Pagliarelli
- Location: Palermo, Sicily, Italy;
- Capacity: 1166
- Population: 1489 (31 August 2026)
- Opened: 1996
- Managed by: Department of Prison Administration
- Governor: Maria Luisa Malato

= Pagliarelli Prison =

Prison in Palermo, Italy

The Pagliarelli Prison, officially the casa circondariale "Antonio Lorusso", is a prison in the Pagliarelli neighbourhood of Palermo, Sicily, Italy.

==History==
Pagliarelli was built in 1980, became operational in 1996 and it is adjacent and adjoined to the Tribunal of Palermo. The prison is situated behind the mountain ranges of Madonie and is a very large structure of reinforced concrete (RC), for both men and women, in the chief town of the island.

Pagliarelli is divided into 8 departments: Scirocco (Maestrale and Libeccio), South (or “Mari”: Tirreno, Adriatico and Ionio), and Est (or “Pianeti”: Marte, Plutone and Giove) with a total of almost one thousand inmates. Some rules of the institute seem to be very punitive as regards improper and prohibited behaviours.

In June 2015, an Albanian was discovered (and filmed by cameras) just in time during a jailbreak, and just after was killed by the owner of the house he was robbing.

==The prison today==
Pagliarelli is a maximum security prison holding prisoners from all over Italy. Moreover, Pagliarelli is a local prison, accepting different categories of prisoners and from different countries, especially from Romania and Tunisia. In addition the establishment serves the Tribunal, the Judiciary of Surveillance (Ufficio di Sorveglianza) and UEPE.
Accommodation at the prison is a mixture of approximately 70% multi-occupancy cells and 30% single cells, distributed mainly across 3 residential units.

Inmates at Pagliarelli are offered access to education, workshops and two gyms, with one focusing on physical education courses.

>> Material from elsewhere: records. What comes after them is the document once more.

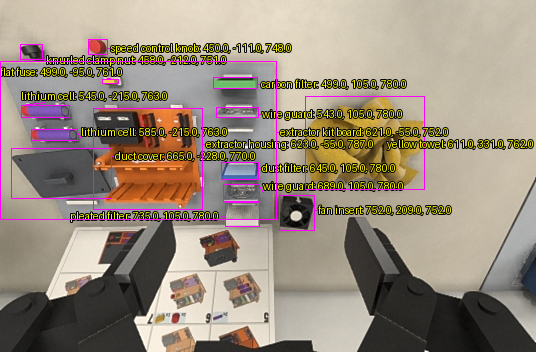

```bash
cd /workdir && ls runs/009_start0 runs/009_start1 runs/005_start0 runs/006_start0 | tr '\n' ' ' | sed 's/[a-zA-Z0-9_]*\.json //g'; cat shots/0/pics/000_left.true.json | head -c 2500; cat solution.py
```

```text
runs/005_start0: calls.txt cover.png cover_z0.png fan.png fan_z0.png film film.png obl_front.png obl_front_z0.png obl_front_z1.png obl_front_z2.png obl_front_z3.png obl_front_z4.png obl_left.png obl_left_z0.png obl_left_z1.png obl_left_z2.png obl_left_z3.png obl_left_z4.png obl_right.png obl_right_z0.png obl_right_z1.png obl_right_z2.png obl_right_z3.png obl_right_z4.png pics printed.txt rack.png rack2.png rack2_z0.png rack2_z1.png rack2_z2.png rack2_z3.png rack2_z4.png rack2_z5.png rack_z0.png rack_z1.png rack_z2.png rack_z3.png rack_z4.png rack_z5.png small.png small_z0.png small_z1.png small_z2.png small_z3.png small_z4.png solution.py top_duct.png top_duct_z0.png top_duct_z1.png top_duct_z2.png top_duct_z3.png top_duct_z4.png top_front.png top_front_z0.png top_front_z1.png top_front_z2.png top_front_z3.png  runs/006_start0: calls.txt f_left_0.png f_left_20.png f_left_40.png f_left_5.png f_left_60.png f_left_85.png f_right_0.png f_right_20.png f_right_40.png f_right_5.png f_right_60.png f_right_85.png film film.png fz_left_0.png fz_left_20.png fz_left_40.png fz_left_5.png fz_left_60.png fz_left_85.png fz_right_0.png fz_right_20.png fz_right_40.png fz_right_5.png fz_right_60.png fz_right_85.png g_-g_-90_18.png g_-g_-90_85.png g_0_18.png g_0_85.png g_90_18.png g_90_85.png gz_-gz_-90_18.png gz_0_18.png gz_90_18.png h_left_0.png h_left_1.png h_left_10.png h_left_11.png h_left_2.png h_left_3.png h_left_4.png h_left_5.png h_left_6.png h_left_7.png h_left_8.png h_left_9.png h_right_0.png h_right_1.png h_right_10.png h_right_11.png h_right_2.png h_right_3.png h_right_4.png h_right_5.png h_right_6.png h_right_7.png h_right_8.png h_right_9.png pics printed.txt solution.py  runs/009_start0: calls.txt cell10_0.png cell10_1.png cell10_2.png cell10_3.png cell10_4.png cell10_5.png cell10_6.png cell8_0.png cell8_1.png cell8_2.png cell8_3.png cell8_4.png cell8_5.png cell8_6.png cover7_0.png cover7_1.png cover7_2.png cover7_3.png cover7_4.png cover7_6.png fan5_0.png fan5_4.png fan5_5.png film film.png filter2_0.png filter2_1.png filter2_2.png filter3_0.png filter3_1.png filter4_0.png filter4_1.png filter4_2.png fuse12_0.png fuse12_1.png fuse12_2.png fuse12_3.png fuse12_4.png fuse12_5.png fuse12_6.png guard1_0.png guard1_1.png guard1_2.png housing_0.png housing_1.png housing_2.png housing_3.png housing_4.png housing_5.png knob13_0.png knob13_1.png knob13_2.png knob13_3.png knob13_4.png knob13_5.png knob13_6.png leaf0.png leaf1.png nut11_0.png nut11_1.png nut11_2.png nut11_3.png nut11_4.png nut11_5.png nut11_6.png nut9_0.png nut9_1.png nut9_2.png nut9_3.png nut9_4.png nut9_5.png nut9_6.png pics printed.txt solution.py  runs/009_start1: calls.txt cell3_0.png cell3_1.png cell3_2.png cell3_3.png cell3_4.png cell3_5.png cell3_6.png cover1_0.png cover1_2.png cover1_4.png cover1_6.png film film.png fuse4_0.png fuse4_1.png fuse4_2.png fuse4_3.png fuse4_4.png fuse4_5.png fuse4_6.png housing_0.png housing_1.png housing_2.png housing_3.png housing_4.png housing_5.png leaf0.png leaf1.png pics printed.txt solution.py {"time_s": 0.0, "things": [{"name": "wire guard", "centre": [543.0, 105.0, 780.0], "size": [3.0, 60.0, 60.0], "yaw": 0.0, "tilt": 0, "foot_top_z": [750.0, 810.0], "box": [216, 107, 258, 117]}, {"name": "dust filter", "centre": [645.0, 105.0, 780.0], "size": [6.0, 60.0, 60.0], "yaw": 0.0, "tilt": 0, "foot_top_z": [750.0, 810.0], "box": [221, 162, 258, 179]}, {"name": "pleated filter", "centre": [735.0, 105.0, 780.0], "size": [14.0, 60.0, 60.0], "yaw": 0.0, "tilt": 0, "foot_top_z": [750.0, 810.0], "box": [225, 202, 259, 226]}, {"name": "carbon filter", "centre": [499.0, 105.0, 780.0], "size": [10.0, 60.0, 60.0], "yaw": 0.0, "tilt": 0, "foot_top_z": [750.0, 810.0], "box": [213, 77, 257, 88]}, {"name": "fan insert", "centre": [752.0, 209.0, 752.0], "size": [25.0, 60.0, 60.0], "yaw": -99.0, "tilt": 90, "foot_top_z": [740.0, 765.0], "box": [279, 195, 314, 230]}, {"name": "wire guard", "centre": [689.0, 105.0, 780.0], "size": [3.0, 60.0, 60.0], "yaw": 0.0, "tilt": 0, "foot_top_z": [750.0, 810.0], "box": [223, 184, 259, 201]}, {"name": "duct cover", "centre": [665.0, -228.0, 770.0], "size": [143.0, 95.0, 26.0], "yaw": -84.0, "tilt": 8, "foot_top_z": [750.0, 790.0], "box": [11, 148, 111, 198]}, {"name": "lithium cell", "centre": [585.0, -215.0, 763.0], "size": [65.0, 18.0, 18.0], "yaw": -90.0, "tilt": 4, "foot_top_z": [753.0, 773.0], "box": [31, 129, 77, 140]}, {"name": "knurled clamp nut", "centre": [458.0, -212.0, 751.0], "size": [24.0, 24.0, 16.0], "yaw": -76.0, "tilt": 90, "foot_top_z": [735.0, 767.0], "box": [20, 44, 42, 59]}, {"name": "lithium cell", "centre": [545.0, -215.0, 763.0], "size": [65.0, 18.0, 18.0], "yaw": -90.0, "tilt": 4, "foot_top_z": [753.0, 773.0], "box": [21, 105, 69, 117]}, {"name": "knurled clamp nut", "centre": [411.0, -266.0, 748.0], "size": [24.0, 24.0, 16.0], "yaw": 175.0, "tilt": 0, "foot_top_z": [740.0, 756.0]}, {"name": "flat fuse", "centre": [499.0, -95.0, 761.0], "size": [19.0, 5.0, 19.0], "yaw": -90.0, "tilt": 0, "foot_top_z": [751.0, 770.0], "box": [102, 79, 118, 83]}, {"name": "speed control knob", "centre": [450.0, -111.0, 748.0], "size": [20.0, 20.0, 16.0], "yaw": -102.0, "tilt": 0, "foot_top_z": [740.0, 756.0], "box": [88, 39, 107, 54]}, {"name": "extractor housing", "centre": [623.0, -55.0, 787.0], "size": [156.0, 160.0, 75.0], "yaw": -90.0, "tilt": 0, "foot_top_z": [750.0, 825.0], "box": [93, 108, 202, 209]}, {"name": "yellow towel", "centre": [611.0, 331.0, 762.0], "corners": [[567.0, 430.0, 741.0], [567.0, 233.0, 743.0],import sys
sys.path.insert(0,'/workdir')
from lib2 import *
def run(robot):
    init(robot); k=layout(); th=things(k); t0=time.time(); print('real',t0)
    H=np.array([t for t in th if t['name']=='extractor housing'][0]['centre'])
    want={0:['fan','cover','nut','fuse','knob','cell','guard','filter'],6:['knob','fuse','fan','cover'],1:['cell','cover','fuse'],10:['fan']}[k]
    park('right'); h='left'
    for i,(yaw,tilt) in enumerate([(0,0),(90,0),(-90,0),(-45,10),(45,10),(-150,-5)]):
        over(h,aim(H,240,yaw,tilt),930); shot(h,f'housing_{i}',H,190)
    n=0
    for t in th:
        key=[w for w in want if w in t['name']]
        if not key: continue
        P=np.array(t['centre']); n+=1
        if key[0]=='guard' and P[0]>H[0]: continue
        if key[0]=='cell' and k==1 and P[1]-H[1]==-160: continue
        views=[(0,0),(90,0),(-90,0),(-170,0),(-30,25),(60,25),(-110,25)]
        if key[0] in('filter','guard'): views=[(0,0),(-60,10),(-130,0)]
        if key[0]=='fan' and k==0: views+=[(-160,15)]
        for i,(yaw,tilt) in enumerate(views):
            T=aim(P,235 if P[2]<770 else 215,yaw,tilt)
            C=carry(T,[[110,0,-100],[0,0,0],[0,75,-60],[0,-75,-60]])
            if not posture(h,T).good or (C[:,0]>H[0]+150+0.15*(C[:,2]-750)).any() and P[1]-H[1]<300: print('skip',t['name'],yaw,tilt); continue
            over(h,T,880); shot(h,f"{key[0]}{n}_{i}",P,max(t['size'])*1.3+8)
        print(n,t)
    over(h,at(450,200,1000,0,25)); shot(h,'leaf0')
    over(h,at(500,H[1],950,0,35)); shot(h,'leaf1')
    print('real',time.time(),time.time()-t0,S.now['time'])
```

==Capacity and overcrowding==
The Department of Prison Administration of the Italian Ministry of Justice gives the prison a regulatory capacity of 1,166 places. On 31 August 2026 it held 1,489 inmates, among them 111 women and 185 foreign nationals. Regulatory capacity is calculated on a standard of 9 square metres for the first occupant of a cell and 5 square metres for each of the others, a more generous standard than the 6 plus 4 square metres used by the Committee for the Prevention of Torture, and it does not take account of places temporarily out of use.

Pino Apprendi, the prisoners' ombudsman for the city of Palermo, said in July 2026 that the prison then held 1,406 inmates against 1,147 places, and that overcrowding was compounded by summer heat, by a rule barring fans from the cells, and by a shortage of prison officers.